Они ужинают в вагоне поезда, трибуты (Джеймс и Дара, обоим по тринадцать лет) спят. Эффи сразу же понимает, о чем он говорит.
— Причем тут миротворцы?
— Ты не настолько глупа, — он ухмыляется. — Ты знала, что делаешь, и знала, чем это может закончиться. Победители — отличные шлюхи, но ты мне даже не заплатила.
Все совсем не так. Она не собиралась развлекаться с симпатичным победителем — хотя, в сущности, это ее право. Все в Капитолии так делают.
— Нет, — тихо говорит Эффи. — Нет, я вовсе не это имела в виду.
— Не важно. Это было рискованно.
— Не думаю, — отвечает она и сама удивляется тому, как отчаянно это звучит. — Мне просто хотелось тебя поцеловать. Ты мне нравишься, ты мне улыбнулся, вот и все. Не надо думать, что я просто решила тебя снять. Я знаю тебя долгое время, мы оба виновны в смерти всех этих детей. И ты мне улыбнулся.
На глазах у нее проступают слезы, Эффи не понимает, почему, только знает, что это убьет ее макияж. Она резко вскакивает с места, теряет равновесие, сбивая со стола свой бокал вина, и тот, упав на пол, разлетается на тысячу осколков, безвозвратно портя ковер. От неожиданности Эффи вскрикивает.
Хеймитч тут же поднимается и загоняет осколки ногой под стол.
— Спокойнее, Эфф, это же просто стекло, — он выглядит встревоженным, как будто ожидал чего-то гораздо хуже, чем пятно на ковре и несколько порезов.
— Это было мило, — говорит она, косясь на него сквозь слезы.
— Пойдем, я отведу тебя в твою комнату, — тихо отвечает Хеймитч.
Из-за всего это Эффи, наконец, начинает плакать.

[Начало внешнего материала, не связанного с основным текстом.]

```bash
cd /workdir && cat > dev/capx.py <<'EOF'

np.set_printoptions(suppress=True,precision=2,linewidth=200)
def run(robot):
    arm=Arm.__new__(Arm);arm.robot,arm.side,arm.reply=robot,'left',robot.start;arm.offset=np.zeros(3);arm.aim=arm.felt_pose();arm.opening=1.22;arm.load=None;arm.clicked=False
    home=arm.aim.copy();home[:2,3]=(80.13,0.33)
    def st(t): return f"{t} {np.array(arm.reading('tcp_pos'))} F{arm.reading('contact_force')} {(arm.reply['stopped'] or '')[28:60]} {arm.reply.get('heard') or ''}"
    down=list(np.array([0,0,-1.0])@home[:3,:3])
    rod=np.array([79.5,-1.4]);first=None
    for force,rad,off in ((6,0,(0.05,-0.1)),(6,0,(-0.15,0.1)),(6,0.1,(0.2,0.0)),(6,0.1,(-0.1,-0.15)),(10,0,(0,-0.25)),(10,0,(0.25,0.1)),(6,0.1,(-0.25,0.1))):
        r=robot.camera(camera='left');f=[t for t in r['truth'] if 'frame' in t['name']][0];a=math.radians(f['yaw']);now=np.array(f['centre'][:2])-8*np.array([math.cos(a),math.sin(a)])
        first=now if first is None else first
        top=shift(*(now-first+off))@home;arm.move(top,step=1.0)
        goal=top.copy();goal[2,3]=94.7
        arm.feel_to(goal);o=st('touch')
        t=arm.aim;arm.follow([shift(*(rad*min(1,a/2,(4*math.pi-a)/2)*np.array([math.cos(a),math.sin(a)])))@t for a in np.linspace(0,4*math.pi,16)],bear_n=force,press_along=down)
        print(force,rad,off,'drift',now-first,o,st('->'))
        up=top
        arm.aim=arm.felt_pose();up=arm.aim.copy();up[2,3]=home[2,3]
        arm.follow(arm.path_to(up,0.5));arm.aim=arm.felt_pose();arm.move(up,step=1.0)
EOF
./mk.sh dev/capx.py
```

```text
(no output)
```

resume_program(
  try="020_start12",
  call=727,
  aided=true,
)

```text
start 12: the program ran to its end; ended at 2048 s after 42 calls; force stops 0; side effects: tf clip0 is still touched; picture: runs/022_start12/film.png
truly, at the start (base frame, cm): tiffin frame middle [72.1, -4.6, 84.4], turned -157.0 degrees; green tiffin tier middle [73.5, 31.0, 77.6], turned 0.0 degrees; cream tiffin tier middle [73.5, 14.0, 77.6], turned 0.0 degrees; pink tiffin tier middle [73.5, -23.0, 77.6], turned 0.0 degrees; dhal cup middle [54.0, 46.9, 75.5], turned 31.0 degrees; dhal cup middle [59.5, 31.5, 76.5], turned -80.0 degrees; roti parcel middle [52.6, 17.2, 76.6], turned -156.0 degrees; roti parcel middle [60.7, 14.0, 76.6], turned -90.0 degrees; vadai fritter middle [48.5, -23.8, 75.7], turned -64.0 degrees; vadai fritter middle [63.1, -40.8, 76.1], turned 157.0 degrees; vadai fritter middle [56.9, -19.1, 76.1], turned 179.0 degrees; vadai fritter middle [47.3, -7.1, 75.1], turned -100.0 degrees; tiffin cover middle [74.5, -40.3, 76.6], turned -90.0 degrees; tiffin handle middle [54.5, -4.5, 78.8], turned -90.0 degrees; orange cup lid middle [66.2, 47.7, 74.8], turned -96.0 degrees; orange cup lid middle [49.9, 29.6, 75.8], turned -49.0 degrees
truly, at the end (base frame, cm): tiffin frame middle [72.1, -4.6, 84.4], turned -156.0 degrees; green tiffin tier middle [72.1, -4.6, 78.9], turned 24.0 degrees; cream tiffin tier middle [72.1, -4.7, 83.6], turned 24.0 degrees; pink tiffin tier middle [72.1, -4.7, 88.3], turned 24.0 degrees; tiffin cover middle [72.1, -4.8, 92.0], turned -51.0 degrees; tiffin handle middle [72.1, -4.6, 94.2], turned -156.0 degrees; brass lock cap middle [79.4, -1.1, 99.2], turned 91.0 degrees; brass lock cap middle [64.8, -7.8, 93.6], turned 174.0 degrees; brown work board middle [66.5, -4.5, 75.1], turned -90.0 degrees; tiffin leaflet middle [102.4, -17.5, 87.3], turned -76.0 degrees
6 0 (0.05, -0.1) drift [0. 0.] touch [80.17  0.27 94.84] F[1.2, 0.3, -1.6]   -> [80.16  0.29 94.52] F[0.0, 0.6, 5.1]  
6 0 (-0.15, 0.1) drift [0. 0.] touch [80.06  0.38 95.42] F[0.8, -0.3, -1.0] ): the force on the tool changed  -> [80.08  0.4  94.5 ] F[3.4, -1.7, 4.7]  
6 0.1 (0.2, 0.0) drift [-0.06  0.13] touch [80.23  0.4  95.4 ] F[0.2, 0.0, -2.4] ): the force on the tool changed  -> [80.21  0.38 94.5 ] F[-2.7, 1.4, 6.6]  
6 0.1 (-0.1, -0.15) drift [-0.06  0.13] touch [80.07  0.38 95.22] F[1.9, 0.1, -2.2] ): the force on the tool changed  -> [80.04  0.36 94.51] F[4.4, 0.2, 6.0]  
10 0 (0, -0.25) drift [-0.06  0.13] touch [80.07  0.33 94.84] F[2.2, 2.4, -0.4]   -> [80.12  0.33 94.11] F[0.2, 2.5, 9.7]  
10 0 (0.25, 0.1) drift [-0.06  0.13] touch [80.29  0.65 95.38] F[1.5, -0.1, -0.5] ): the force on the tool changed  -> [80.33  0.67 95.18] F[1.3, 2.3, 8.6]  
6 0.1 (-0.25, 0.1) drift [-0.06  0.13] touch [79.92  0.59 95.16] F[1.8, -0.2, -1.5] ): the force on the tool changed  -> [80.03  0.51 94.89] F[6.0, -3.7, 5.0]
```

Хеймитч помогает ей подняться, берет ее под локоть, и она опирается на него, хотя тот сам нетвердо стоит на ногах. Он такой теплый, он совсем рядом, а Эффи все никак не может перестать плакать. Он отводит Эффи в ее комнату и стоит у порога, пока та, шмыгая носом, вытирает слезы, размазывая по лицу алую и белую краску.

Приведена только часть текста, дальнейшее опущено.